Наталья ждет ответа, в руках у нее березовый прут, под окошком стоит лошадь, времени на разговоры нет. Короток зимний день. А надо бы еще раз успеть съездить за реку. Чего он молчит, этот председатель?
— Поеду сам возить сено, — тихо сказал Иван Прокопьевич. — Скот надо чем-то кормить.
Сенька зло и надолго закашлялся, а сам дрожащей рукой на деда Петра показывает:
— Его… кха-кха… его…
— Что его?
— Пускай он повозит.
— Да ведь он с одной рукой. Как лошадь запряжет?
Дед Петр пошевелился у печки.
— Запрягу. Эка невидаль — хомут надеть.
— Повозишь тогда, — сказал председатель. — Пока, видишь, некому, кроме тебя.
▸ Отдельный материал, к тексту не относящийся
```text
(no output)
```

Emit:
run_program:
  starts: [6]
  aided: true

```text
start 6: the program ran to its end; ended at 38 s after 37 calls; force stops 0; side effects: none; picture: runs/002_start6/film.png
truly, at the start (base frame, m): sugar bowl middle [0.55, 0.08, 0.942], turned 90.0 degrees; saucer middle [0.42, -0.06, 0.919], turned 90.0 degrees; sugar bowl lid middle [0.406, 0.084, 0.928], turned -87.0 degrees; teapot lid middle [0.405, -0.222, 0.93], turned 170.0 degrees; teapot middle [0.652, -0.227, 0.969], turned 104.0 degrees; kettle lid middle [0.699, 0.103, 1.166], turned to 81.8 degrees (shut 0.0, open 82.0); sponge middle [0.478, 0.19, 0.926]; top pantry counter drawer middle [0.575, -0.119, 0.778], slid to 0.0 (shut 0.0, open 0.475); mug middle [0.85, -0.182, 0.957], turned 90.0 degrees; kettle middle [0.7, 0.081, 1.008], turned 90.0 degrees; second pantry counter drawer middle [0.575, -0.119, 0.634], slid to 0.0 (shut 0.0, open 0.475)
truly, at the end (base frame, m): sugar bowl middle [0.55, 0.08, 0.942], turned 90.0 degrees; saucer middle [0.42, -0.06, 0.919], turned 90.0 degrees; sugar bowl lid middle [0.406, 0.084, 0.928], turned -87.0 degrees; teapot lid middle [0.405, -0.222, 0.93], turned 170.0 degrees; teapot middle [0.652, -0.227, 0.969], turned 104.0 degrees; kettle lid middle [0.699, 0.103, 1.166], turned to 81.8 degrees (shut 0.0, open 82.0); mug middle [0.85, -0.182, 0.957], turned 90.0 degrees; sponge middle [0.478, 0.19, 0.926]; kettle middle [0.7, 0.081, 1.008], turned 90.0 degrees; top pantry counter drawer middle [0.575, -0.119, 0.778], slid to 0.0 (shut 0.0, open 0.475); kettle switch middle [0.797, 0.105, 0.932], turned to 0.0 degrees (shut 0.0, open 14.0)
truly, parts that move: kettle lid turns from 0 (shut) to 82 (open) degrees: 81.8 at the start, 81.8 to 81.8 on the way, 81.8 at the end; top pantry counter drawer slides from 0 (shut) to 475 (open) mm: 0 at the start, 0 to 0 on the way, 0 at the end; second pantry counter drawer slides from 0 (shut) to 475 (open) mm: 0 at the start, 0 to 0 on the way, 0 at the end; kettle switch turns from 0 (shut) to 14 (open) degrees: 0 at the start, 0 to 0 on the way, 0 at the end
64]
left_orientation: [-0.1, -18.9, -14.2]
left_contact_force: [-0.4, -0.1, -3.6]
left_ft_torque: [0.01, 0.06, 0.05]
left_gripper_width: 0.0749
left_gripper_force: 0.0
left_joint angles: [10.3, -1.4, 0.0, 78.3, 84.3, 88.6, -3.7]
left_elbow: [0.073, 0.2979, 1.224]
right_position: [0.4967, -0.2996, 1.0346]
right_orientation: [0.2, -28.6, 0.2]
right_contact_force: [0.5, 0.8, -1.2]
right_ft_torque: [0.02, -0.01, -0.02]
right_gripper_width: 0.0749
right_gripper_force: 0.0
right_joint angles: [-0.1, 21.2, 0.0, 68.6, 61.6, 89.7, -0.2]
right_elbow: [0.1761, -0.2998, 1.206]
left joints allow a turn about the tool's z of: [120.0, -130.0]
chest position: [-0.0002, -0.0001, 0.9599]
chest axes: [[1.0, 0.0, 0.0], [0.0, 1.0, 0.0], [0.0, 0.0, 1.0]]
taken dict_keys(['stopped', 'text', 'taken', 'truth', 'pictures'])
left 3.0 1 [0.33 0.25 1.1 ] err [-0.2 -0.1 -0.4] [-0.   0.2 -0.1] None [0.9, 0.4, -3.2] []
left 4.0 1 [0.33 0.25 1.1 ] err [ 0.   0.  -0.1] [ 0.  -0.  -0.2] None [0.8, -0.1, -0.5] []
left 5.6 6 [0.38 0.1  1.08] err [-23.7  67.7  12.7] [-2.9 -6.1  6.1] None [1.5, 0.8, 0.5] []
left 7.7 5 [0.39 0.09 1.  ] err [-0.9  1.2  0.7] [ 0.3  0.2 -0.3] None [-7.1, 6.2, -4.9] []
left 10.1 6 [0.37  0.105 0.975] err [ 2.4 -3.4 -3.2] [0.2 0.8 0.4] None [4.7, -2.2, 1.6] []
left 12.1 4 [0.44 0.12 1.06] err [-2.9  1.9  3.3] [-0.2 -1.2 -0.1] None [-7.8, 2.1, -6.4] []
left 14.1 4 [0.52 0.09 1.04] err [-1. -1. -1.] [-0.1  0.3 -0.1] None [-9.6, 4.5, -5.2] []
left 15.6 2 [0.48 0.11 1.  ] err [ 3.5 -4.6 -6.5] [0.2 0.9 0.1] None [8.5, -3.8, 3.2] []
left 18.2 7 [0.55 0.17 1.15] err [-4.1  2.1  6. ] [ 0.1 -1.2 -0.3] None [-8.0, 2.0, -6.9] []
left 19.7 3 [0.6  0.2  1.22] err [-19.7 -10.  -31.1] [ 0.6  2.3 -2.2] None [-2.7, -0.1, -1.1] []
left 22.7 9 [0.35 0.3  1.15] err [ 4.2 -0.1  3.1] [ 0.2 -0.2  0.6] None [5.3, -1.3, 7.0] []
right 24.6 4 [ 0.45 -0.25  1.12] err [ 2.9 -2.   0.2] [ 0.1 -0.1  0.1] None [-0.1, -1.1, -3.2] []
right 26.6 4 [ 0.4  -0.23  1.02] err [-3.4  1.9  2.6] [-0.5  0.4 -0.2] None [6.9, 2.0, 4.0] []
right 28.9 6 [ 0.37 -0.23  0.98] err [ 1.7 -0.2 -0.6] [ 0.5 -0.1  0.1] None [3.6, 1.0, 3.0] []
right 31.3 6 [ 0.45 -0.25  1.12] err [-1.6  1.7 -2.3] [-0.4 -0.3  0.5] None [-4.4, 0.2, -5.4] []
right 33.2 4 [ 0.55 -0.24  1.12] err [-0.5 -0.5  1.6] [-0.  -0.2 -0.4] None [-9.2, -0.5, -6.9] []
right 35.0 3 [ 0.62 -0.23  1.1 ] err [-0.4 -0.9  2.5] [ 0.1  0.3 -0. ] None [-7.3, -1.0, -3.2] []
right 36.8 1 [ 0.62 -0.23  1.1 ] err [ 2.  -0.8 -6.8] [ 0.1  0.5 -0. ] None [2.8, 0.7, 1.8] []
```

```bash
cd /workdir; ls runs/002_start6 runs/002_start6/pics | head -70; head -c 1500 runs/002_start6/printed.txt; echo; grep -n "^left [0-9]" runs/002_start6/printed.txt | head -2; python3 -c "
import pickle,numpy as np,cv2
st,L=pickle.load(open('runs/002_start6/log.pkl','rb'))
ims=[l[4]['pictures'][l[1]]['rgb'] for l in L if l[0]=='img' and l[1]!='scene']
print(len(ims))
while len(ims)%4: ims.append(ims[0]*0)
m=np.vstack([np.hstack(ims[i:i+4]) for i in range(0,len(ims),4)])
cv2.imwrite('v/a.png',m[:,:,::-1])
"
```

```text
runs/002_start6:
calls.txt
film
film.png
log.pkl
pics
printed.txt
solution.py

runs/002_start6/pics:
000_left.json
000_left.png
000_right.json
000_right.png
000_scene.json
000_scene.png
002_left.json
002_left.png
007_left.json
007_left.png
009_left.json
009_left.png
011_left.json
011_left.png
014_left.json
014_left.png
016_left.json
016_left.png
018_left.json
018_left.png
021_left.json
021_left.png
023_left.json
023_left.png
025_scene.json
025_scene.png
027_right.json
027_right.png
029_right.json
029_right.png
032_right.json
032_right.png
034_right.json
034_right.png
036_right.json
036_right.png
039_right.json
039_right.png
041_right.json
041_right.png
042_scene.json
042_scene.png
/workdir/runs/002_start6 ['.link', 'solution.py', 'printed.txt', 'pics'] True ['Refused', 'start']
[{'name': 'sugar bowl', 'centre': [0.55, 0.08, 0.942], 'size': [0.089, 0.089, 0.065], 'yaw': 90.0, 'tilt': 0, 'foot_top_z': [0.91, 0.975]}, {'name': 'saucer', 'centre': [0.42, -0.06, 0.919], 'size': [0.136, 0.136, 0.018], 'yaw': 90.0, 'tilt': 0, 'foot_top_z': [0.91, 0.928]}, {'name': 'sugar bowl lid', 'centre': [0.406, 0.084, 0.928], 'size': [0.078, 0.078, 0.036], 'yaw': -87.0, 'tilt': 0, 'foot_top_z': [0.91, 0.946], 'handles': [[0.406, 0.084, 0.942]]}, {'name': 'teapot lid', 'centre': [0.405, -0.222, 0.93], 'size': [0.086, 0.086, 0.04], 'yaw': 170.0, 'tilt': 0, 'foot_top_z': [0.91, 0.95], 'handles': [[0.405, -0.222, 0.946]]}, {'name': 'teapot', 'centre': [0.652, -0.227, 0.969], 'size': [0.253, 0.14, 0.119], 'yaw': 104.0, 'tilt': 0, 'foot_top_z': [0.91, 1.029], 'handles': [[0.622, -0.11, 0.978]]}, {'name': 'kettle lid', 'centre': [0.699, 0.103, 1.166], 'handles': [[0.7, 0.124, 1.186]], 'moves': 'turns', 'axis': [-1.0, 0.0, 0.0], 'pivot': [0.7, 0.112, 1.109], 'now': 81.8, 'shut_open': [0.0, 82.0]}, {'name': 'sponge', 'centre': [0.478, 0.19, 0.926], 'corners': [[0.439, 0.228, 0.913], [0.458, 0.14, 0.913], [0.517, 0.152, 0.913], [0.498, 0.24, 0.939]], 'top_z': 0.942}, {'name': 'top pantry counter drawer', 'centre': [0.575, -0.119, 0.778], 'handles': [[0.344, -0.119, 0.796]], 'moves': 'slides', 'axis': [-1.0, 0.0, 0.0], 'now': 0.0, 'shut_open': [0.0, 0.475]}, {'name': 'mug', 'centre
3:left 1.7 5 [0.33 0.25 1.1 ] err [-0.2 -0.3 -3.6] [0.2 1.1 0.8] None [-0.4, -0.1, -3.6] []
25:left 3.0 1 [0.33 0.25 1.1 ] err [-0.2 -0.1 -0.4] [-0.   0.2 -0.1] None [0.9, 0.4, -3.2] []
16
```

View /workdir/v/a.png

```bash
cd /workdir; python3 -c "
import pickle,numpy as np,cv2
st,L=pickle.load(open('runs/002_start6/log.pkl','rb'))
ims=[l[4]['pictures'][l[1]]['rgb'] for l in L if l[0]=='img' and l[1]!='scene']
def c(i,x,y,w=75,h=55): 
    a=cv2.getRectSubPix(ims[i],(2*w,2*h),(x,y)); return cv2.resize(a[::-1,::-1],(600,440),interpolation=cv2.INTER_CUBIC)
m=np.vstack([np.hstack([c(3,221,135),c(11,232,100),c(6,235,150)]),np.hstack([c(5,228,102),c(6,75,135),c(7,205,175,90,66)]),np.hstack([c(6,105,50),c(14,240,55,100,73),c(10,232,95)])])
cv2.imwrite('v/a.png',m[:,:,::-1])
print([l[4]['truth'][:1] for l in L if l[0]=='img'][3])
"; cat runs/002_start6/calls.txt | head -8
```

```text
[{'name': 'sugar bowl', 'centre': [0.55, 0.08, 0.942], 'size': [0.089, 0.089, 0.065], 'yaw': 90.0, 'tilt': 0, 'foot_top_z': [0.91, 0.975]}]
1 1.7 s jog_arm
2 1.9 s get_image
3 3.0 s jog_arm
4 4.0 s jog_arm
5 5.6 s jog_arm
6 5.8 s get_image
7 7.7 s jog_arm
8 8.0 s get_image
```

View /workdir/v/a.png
Наталья с надеждой посмотрела на старика. На него-то она и рассчитывала, если уж прямо говорить. Всех перебрала в уме, некому, да и только.
— Так, буди, с завтрашнего дня, — сказала она.
— Сегодня поздно, — согласился дед Петр. — Темнает уже.
Наталья кивнула и ушла. Сенька тоже ушел. Остался только дед Петр, которому надо было сторожить тут, да председатель. Тому торопиться некуда, дом пустой. Сын на войне, а жена померла.
Мысли у Ивана Прокопьевича побежали совсем в другую сторону. Он снял телефонную трубку и стал звонить в район. Дед Петр молча слушал председателев разговор, пытаясь понять своей темной башкой, о чем ведется речь.